Linktera olarak uzun yıllardır kurumların verimliliğini artıran süreçlerin tasarlanması ve teknoloji uygulamalarını hayata geçiriyoruz. Yasal otoritelerin zorunlu kıldığı altyapı güncellemelerinden, yine yasal otoritelere yapılması gerek raporlamalara kadar birçok yükümlülük için kolaylaştırıcı çözümler sunuyoruz. Özellikle pandemiyle birlikte uzaktan müşteri edinimi finansal kurumlar için çok kritik bir hal aldı. Burada güvenlik ve kimlik doğrulama en büyük risk alanı. Linktera olarak geliştirdiğimiz güvenlik ve kimlik/yüz tanıma, doğrulama sistemleriyle kurumlar ve kullanıcılar için güvenli bir altyapı sunuyoruz.
Diğer yandan risk ve analitik yönetiminde SAS, robotik otomasyonda UiPath, karar destek sistemlerinde FICO, hazine yönetiminde Murex, veri analitiğinde Vertica gibi ortaklıklarla da finans özelinde global ürün yelpazesiyle danışmanlık ve entegrasyon hizmetleri sunuyoruz. Bir güçlü kasımız da Linktera LABS bünyesinde kurumlar için uzmanlık alanlarımız çerçevesinde terzi dikimi ürünler yaratmak. Hem maliyetleri kısmak hem kurumlardaki özel ihtiyaçların tam karşılanması adına farklı süreç ve yapılar için doğru ürünleri geliştirebiliyoruz.
Son olarak, 2021 yılında Silikon Vadisi’nde ofis açma hedefiniz olduğunu duyurdunuz. 2021’e ve Silikon Vadisi yolculuğunuza dair ajandanızda neler olacak?

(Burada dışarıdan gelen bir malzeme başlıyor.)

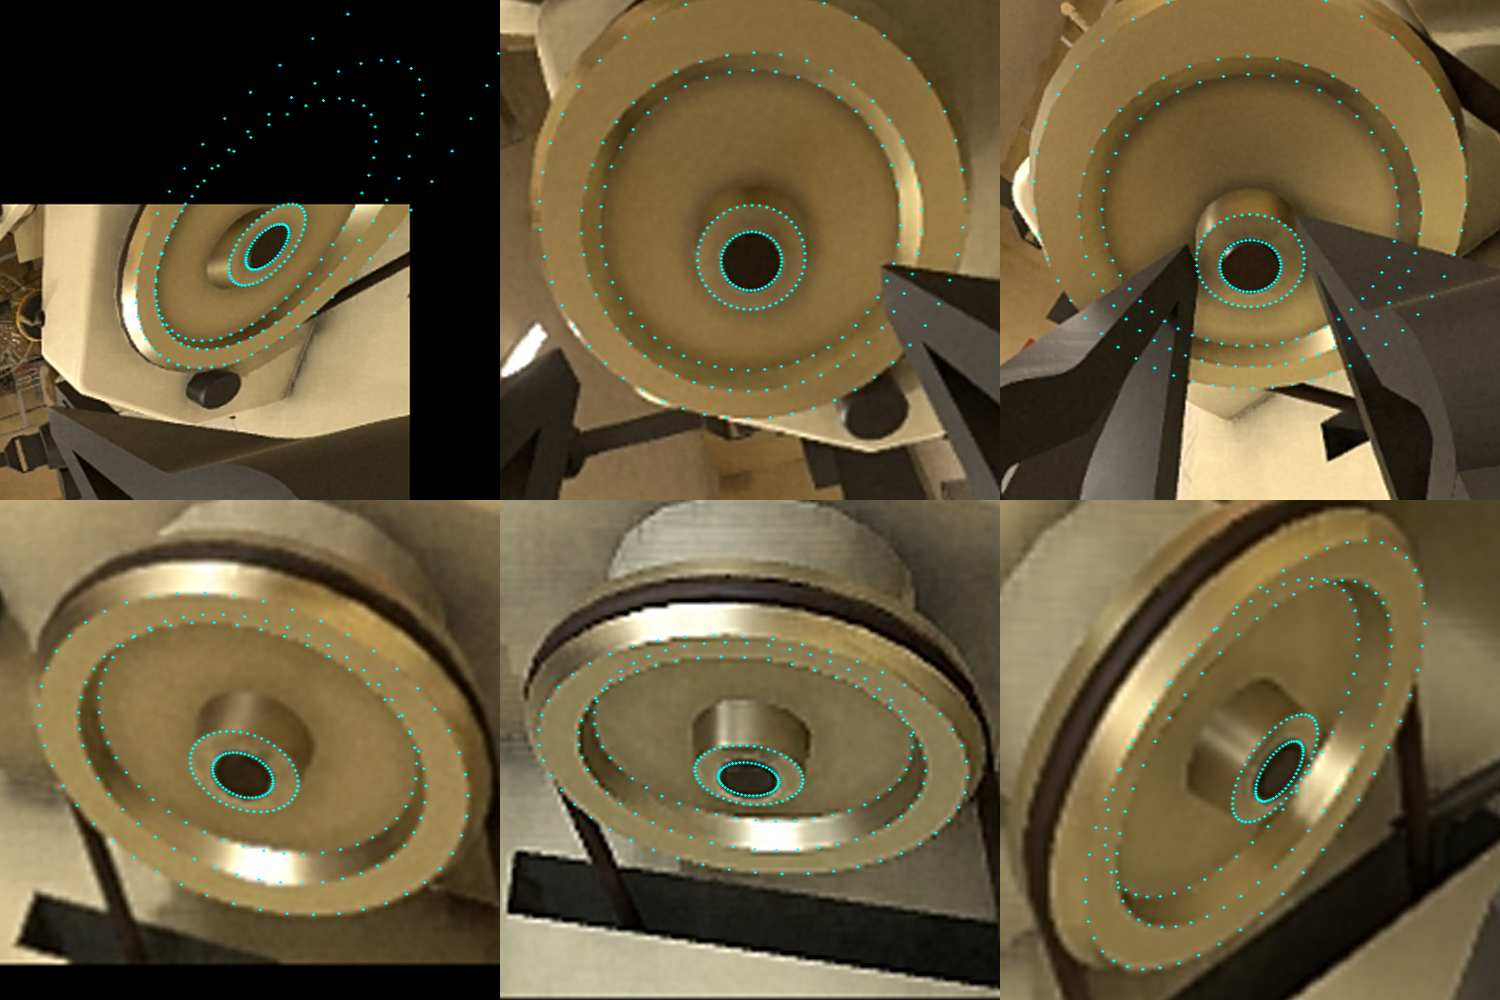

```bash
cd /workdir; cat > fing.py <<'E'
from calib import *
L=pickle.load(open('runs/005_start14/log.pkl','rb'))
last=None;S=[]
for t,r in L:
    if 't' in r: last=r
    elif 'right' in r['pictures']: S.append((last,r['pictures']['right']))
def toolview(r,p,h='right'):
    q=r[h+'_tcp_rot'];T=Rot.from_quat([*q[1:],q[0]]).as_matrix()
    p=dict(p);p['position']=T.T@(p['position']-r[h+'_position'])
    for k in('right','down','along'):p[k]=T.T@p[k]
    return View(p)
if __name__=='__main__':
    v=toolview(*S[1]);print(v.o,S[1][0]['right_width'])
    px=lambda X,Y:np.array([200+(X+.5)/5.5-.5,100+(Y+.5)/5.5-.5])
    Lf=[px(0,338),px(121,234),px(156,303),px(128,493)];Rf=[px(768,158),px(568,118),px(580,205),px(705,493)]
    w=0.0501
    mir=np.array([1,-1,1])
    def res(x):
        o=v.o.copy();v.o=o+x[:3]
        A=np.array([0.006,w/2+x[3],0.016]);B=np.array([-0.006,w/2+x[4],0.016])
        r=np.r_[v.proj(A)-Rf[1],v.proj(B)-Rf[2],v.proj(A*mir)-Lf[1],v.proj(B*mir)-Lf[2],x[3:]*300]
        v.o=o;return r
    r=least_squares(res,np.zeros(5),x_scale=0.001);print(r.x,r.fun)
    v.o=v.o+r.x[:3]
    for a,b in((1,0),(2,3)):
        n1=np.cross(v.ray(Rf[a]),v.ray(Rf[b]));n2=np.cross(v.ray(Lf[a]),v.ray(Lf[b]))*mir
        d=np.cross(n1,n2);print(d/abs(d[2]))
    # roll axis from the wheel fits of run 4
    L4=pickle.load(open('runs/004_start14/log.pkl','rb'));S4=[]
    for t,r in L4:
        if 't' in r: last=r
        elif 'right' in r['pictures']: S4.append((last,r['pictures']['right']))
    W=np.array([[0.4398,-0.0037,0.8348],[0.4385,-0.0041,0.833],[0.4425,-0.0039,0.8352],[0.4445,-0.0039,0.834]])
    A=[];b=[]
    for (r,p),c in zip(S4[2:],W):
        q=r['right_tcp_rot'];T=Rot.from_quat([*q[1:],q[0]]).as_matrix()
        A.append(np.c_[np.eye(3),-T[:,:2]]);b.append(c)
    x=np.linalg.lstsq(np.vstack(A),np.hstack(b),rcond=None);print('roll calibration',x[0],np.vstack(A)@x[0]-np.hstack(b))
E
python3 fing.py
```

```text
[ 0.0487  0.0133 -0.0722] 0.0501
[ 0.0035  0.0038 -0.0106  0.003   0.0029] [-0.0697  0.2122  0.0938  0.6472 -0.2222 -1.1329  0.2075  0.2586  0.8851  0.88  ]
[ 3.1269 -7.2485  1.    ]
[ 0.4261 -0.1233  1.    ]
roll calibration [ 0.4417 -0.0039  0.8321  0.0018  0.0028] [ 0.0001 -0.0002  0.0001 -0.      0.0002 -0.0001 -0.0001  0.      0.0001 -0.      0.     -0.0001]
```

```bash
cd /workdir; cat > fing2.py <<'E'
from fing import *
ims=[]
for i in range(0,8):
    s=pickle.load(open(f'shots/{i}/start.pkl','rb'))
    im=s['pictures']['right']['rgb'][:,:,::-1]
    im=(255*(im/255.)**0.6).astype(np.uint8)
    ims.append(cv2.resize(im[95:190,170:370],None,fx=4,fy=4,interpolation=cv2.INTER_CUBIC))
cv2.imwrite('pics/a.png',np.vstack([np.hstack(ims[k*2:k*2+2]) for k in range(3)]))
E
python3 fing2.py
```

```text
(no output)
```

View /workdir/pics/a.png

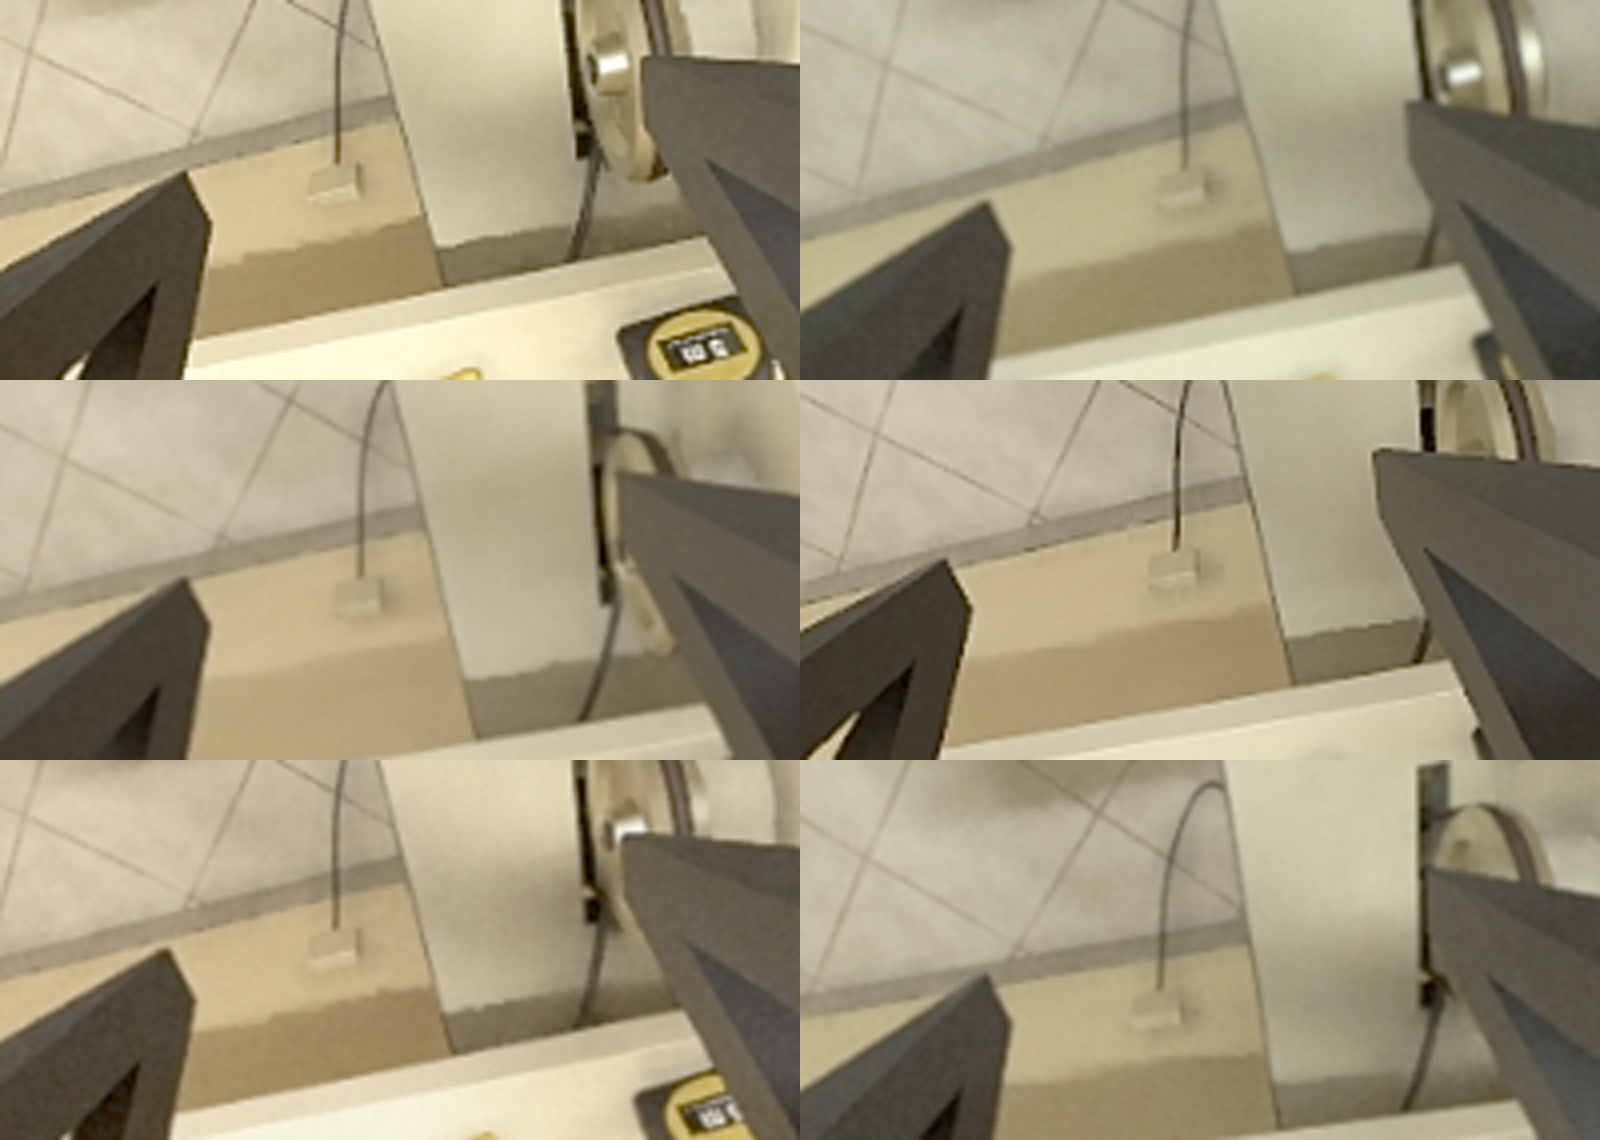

Bu ay ABD’deki şirketin kuruluş sürecini tamamladık. Yılın ilk yarısında go-to-market stratejimiz çerçevesinde doğru ekip ve en uygun iş ortakları ile müşteri görüşmelerine başlamayı hedefliyoruz. Yılın ikinci yarısı ise Linktera LABS’den çıkarmayı hedeflediğimiz 2 yeni ürünümüzü bu büyük ve rekabetçi pazara açma planımız var.